大阪編:U&Iターンを超えた「フラットな世界」へ――楽天大阪支社のグローバルプロジェクト:ITエンジニア U&Iターンの理想と現実(22)(2/3 ページ)
大阪&東京&仙台&台湾&ベトナム&インド&中国。海外を含む7拠点でバーチャルチームを組んで開発を行う「台湾楽天市場」の開発チームは、どのような工夫をしているのだろうか。
複数拠点プロジェクトをうまいこと進めるポイント
複数拠点プロジェクトを進めるためにわれわれが気を付けているポイントをお伝えします。
ドキュメント大事!
「アジャイルソフトウェア開発宣言」では「完全なドキュメントよりも、動くソフトウェア」を重視していますが、口頭でのラフなコミュニケーションに制約がある分、われわれは意識的にドキュメントを残すようにしています。
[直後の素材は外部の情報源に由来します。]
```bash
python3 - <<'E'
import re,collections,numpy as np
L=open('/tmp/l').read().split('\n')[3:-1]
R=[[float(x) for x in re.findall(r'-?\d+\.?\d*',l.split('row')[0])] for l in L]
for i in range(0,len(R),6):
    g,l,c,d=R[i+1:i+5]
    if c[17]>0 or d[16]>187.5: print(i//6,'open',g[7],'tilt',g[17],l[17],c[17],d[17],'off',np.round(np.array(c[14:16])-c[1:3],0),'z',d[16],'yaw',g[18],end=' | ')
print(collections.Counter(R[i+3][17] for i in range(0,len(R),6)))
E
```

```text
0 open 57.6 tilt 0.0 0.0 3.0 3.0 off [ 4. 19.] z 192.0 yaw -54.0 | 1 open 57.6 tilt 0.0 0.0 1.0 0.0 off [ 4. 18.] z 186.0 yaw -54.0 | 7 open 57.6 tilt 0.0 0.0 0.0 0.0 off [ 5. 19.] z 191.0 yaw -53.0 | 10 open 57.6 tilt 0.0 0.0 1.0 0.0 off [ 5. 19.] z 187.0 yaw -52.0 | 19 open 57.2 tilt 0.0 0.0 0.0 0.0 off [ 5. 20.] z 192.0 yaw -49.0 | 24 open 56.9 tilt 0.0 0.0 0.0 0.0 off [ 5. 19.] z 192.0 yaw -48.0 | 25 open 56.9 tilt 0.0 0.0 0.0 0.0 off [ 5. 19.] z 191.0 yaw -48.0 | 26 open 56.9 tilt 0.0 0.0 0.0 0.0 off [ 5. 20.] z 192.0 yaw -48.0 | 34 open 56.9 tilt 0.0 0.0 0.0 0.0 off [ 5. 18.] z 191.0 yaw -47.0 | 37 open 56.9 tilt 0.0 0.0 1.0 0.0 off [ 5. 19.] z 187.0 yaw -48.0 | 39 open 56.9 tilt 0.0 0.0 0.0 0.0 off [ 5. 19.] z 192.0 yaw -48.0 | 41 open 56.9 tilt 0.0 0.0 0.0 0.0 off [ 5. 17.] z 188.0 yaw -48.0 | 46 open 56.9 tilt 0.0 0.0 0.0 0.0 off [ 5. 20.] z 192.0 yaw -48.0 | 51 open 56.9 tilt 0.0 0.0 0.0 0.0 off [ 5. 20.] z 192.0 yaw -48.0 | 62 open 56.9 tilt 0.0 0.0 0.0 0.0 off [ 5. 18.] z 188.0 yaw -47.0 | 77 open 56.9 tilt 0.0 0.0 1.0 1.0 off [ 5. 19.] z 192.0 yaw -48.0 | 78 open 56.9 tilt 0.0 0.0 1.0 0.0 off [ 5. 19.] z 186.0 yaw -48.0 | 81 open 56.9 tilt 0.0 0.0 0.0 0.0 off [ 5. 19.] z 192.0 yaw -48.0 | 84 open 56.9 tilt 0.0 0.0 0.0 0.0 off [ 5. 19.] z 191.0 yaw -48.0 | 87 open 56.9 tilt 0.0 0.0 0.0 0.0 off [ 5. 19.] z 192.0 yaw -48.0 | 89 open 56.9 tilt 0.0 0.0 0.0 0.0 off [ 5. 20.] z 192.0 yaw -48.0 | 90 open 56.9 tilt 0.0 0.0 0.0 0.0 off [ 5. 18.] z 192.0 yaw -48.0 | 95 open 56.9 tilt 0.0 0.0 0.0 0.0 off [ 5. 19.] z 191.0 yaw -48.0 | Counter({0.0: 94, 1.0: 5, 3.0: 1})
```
タスク単位での仕事のトラッキング、それにまつわるディスカッションは、チケット管理システム(Atlassian社の「JIRA」を使っています)へ、合意した仕様、アーキテクチャなどの決まった情報は、社内Wiki(同じくAtlassian社の「Confluence」を使っています)に集めています。
会議も大事!
物理的に離れている分、会議は大事です。われわれも「デイリースタンドアップミーティング」「プランニングミーティング」「振り返りミーティング」など、「スクラム」で定義されているイベントは一通りやっています。
これらは全て、テレビ会議で実施しています。紙の付せんやホワイトボードが使えないのでオンラインのものを代用したり、話した内容を議事録として社内Wikiにまとめたり、意識的に細かく運営しています。
雑談こそ大事!
日々の開発を行う上で、「雑談=日常コミュニケーション」こそ1番大事かもしれません。一緒にコーヒーを飲んだり、昼飯を食べたり、飲みに行ったり、結局はこういうことで人間関係を作ったり、信頼関係を醸成したりすることって多いはずです。
でもリモートワークだと、これらが格段に難しくなります。
そこでわれわれは、社内のチャット(「HipChat」や「Viber」をよく使います)で好きなようにグループを作って、「フランクに」「好きな時に」コミュニケーションを取っています。仕事の話はもちろん、雑談も、席を隣り合わせているような感覚でラフに取れることが大事です。
1人にしない――孤独感は、知らず知らずのうちに人の心を蝕んでいくものです。文章を深読みして少しずつ疑心暗鬼になったり、人には言えないもやもやを溜め込んだり。性格にもよりますが、1人でいるとどうしてもそういうことは起こります。
複数拠点に分かれていても、各拠点に2人以上配置したり、1対1での定期的な面談を行ったりして、心のすれ違いを早い段階で除去するようにしています。
英語はもちろん大事!
一時期話題になったように、楽天は英語を公用語化しています。
冒頭で説明した通り、われわれの開発チームは、国内3拠点、海外4拠点をつないで仕事をしていますので、英語は強力なツールです。日本人、台湾人、ベトナム人、インド人が会話しようとすると、誰の母国語でもない英語が最も適しているからです。
英語を使えば、ブリッジエンジニアなどでコミュニケーションハブを作るよりも、エンジニア間で直接コードを見ながら話し合えます。